Problem with "equality" in std::unordered_set

Question

I see some behaviour in std::unordered_set that I need to understand better.

I created a struct that also provides a "hash" function and an "equality" function. The struct contains values for an interval, the lower and upper bound. I use the struct in the std::unordered_set definition also as the "hash" and "equal_to" template argument. Many will not like it, but for the MRE it is OK. No need to write separate functors.

I want to add only disjoint intervals to a std::unordered_set. So, I use a selfmade disjoint-function and consider 2 intervals to be equal, if they overlap.

I have written some test function (MRE) below.

Why can I insert intervals [1,5] and [2,3] although they overlap and are considered to be equal?

Maybe becuase of the different hash values and the nature of the underlying hash table in the std::unordered_set? Please kindly confirm.

#include <iostream>
#include <fstream>
#include <vector>
#include <unordered_set>

struct Interval {
    int left{};
    int right{};
    bool isDisjoint(const Interval& other) const {
        return left < other.right && right < other.left;
    }
    // Hash function
    std::size_t operator()(const Interval& i) const {
        std::size_t result = static_cast<std::size_t>(i.left) + (static_cast<std::size_t>(i.right) << 16);
        return result;
    }
    // Comparison for equality
    bool operator ()(const Interval& lhs, const Interval& rhs) const  {
        bool result =  not lhs.isDisjoint(rhs);
        return  result;
    }
    //bool operator== (const Interval& other) const {
    //    bool result = not isDisjoint(other);
    //    return  result;
    //}

    // Simple output
    friend std::ostream& operator << (std::ostream& os, const Interval& i) {
        return os << '[' << i.left << ','<< i.right << ']';
    }
};

std::vector<Interval> intervals{ {1,5},{2,3},{1,10},{5,10},{6,8} };

int main() {

    std::unordered_set< Interval, Interval, Interval> disjointIntervals{};

    // Special test for first 2 intervals
    std::cout << ((not intervals[0].isDisjoint(intervals[1]))?"[1,5] is equal to [2,3]": "[1,5] is NOT equal to [2,3]") << '\n';

    for (const auto& i : intervals) {
        // Test for hash values. They are all different
        std::cout << "Interval: " << (static_cast<std::size_t>(i.left) + (static_cast<std::size_t>(i.right) << 16)) << " \tHash: " << (i.left + (i.right << 16)) << '\n';
        disjointIntervals.insert(i);
    }
    for (const auto& i : disjointIntervals)
        std::cout << i << '\n';
}

Answer 1

std::unordered_set is a hash set.
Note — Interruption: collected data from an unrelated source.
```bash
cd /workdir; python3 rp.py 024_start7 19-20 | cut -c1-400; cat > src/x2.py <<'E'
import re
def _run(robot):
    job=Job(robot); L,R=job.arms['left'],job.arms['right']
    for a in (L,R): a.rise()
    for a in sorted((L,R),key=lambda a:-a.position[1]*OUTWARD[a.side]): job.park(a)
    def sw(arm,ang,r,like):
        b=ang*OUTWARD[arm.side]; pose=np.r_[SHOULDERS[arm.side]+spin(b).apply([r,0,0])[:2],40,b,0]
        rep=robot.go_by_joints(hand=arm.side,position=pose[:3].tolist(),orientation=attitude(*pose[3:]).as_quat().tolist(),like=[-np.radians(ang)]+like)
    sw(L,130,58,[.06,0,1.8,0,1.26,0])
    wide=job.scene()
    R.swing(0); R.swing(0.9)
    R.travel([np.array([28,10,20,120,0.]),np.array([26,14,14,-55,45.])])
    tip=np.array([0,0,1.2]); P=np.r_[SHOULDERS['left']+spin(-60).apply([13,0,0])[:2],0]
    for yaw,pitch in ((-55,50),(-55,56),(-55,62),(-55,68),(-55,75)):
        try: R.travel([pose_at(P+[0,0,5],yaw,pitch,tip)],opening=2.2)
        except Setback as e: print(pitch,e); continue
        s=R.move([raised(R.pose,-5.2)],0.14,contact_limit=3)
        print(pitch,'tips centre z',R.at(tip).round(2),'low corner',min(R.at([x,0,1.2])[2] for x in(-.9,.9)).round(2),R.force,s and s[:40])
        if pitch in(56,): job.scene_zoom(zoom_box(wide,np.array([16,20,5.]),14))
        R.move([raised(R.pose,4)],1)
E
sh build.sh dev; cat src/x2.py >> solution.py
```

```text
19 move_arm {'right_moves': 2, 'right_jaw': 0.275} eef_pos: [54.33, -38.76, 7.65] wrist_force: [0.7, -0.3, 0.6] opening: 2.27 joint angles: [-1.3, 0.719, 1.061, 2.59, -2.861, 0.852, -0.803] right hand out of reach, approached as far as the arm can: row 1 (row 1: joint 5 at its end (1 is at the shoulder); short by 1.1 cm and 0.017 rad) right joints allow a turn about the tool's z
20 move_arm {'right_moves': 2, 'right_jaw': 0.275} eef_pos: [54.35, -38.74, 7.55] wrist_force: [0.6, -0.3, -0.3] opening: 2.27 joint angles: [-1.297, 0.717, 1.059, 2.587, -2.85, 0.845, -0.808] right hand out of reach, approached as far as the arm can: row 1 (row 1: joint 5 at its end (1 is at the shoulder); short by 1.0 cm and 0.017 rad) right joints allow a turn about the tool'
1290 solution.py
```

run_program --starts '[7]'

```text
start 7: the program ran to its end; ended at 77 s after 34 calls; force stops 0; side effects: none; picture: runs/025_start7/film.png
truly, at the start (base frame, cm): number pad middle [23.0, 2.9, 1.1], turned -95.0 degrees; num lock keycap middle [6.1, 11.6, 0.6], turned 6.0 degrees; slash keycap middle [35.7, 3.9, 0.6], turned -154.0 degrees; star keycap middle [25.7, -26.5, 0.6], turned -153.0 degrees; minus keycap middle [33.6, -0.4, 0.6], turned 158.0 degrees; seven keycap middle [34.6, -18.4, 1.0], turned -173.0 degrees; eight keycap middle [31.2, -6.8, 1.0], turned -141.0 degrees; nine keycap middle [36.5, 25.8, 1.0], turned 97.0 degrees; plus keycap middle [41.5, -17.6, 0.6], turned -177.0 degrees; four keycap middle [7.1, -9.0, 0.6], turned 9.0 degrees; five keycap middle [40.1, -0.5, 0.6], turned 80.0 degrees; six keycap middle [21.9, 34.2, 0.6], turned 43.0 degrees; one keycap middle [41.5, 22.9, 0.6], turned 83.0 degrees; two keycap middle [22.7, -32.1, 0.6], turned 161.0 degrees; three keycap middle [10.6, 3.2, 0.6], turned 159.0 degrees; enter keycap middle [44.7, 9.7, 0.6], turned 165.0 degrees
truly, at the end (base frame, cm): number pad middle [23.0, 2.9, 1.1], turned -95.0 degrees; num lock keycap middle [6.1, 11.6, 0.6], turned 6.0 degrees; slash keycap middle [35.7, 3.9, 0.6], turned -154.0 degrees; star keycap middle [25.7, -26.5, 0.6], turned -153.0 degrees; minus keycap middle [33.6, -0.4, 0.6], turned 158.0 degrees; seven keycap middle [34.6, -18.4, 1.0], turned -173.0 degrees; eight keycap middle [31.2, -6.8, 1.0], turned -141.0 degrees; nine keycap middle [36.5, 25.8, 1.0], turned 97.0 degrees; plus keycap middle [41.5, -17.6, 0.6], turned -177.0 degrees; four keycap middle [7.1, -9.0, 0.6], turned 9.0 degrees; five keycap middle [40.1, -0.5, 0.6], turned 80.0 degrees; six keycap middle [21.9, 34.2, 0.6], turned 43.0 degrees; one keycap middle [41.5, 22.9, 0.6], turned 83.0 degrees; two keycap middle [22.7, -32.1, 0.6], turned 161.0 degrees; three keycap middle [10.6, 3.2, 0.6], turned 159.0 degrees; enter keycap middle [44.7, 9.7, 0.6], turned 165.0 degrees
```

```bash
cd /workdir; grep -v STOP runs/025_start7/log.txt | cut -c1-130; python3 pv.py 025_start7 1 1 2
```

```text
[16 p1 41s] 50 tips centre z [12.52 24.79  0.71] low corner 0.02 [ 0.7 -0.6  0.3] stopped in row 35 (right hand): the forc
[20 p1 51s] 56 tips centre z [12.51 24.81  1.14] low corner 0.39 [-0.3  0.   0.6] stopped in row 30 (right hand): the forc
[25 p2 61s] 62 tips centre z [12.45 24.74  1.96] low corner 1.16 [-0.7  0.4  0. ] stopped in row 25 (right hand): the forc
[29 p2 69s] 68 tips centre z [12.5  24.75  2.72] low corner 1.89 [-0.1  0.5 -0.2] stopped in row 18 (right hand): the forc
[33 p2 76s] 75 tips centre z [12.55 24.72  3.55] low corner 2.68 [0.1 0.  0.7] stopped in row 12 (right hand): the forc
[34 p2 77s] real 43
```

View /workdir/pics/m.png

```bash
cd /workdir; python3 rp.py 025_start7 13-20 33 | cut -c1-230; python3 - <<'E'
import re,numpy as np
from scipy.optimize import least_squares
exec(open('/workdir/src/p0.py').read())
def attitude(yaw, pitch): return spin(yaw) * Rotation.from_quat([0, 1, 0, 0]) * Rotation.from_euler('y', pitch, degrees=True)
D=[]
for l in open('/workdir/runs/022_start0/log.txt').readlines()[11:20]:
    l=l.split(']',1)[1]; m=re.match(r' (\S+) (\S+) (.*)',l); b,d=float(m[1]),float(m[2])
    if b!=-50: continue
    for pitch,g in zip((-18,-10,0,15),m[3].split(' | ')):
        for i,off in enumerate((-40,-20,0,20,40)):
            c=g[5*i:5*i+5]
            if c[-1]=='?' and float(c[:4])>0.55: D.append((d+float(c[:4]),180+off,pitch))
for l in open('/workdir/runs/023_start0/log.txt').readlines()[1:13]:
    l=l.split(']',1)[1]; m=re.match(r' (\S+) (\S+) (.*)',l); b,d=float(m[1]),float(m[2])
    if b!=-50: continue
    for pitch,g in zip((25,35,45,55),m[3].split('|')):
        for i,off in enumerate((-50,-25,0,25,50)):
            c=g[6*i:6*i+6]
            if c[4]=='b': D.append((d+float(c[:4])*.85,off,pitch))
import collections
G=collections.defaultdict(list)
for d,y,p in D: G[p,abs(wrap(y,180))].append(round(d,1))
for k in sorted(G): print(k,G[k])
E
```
Elements will be organized into buckets, where the hash of an element identifies the bucket it's in. (That's how you get amortized O(1) insertion and lookup).

By the nature of hashing, different objects can produce the same hash. In this case and probably only in this case the comparison will be called to check wether two elements with equal hashes are indeed equal or not.

The two ranges [1,5] and [2,3] produce different hashes, thus will never be checked for equality.

---

It's not possible to produce identical hashes for overlapping ranges like you intend to. (unless the hash is always the same, which kind of defies the point of using a hash set).

I suggest to use different data structure. Maybe a sorted std::vector.

Answer 2

The named requirement Hash states:

All evaluations of h(k) executed within a given execution of a program yield the same result for the same value of k.

Also for std::hash, the same in different words:

For two parameters k1 and k2 that are equal, std::hash()(k1) == std::hash()(k2).

Roughly speaking, elements with the same hash end up in the same bucket, and because different elements may end up to have the same hash, only then they have to be checked for equality.

Your hash function does not produce the same hash for keys that are equal and thats wrong.